«« LES AFFAIRES - Corruption fédérale

Les « erreurs administratives »

Gilbert Lavoie
Le Soleil Le vendredi 24 mai 2002



Jean Chrétien n'a pas convoqué le Parlement pour envoyer nos soldats en Afghanistan au début de l'année, mais il l'a fait hier pour annoncer les huit mesures qu'il entend mettre de l'avant pour faire oublier les odeurs de scandales qui minent son administration. On aurait pu espérer une annonce importante. On a eu droit à une opération de relations publiques.

M. Chrétien aurait gagné en crédibilité s'il avait annoncé que le conseiller en éthique du gouvernement, Howard Wilson, relèverait dorénavant du Parlement, et non du premier ministre comme c'est le cas actuellement. Il s'est contenté d'annoncer que M. Wilson déposera son premier rapport annuel au Parlement à l'automne et en répondra devant un comité parlementaire. Première déception.

M. Chrétien a tenté de faire preuve d'humilité, d'aller chercher un peu de sympathie en faisant valoir que nous faisons tous des erreurs, que les électeurs le savent, et que même sa femme le lui rappelle de temps à autre. Mais ce sont, a-t-il ajouté, des « erreurs administratives ». Est-ce à dire que les fonctionnaires doivent porter le blâme de la démotion d'Alfonso Gagliano et de la fin de semaine de Don Boudria dans le chalet de ski d'un fournisseur du gouvernement ?

Pire encore, le premier ministre a fait valoir en anglais, donc pour son auditoire anglophone, l'urgence d'agir pour préserver l'unité nationale au lendemain du référendum de 1995 au Québec. « Dans une situation d'urgence, les erreurs peuvent survenir », a-t-il lancé. Peut-on croire sérieusement que le Canada était menacé de démantèlement au lendemain du référendum de 1995 ? Tout de même.

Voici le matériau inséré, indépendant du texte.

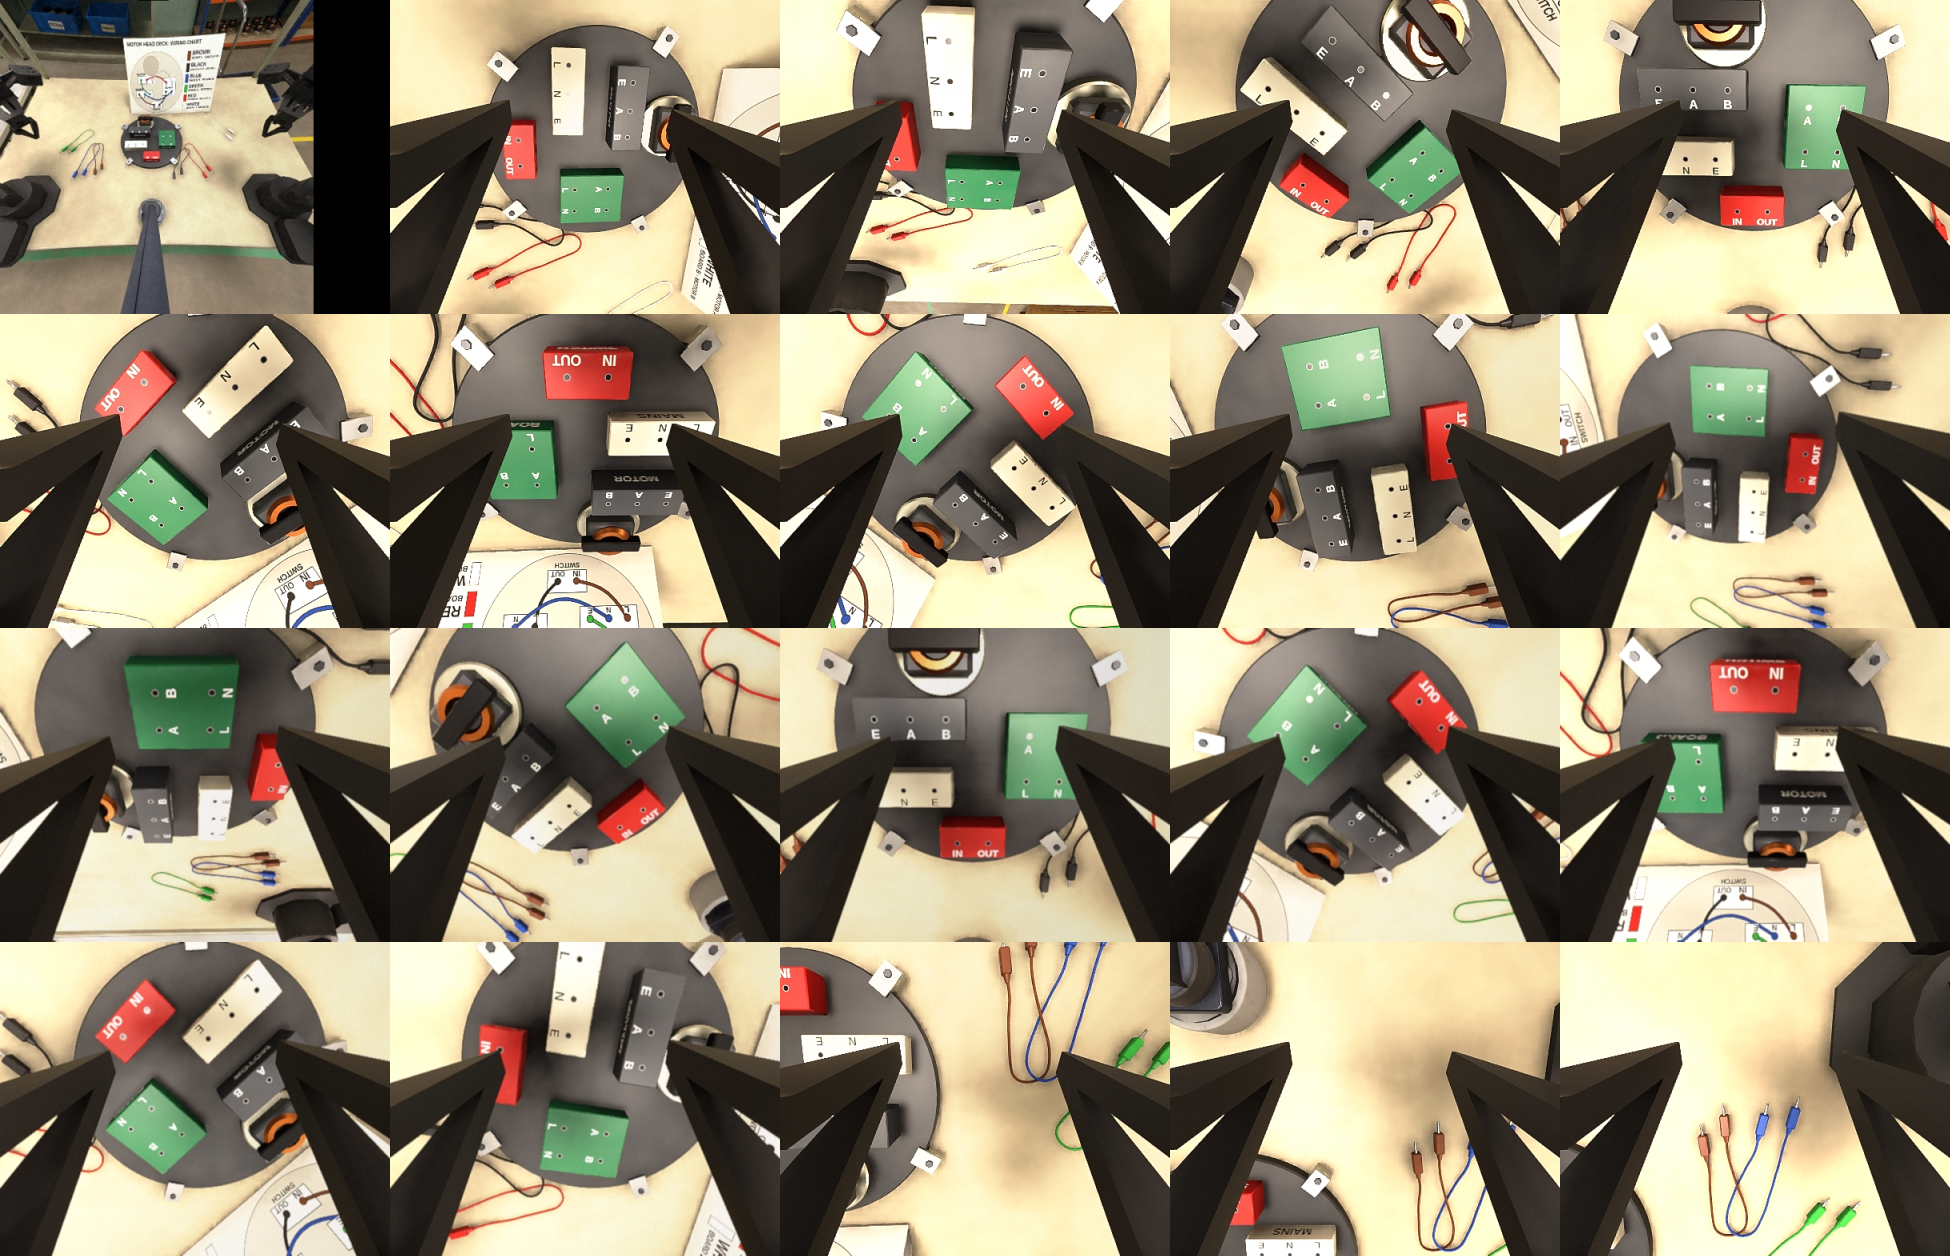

Et pour clore le tout, M. Chrétien profite de l'occasion pour annoncer qu'il régira les activités de financement menées par des ministres à des fins personnelles. Traduction: Paul Martin devra dévoiler les noms des gens qui contribuent à sa campagne au leadership, une règle à laquelle Jean Chrétien n'a pas voulu se soumettre dans sa campagne contre John Turner. C'est vrai que nos politiciens ne sont pas corrompus au sens légal du terme, comme le sont les dirigeants de certains pays de misère. Mais le « show » d'hier matin aux Communes n'aura pas rassuré les Canadiens qui ne croient plus en la sincérité de leurs députés et ministres. Ça faisait tout simplement pitié.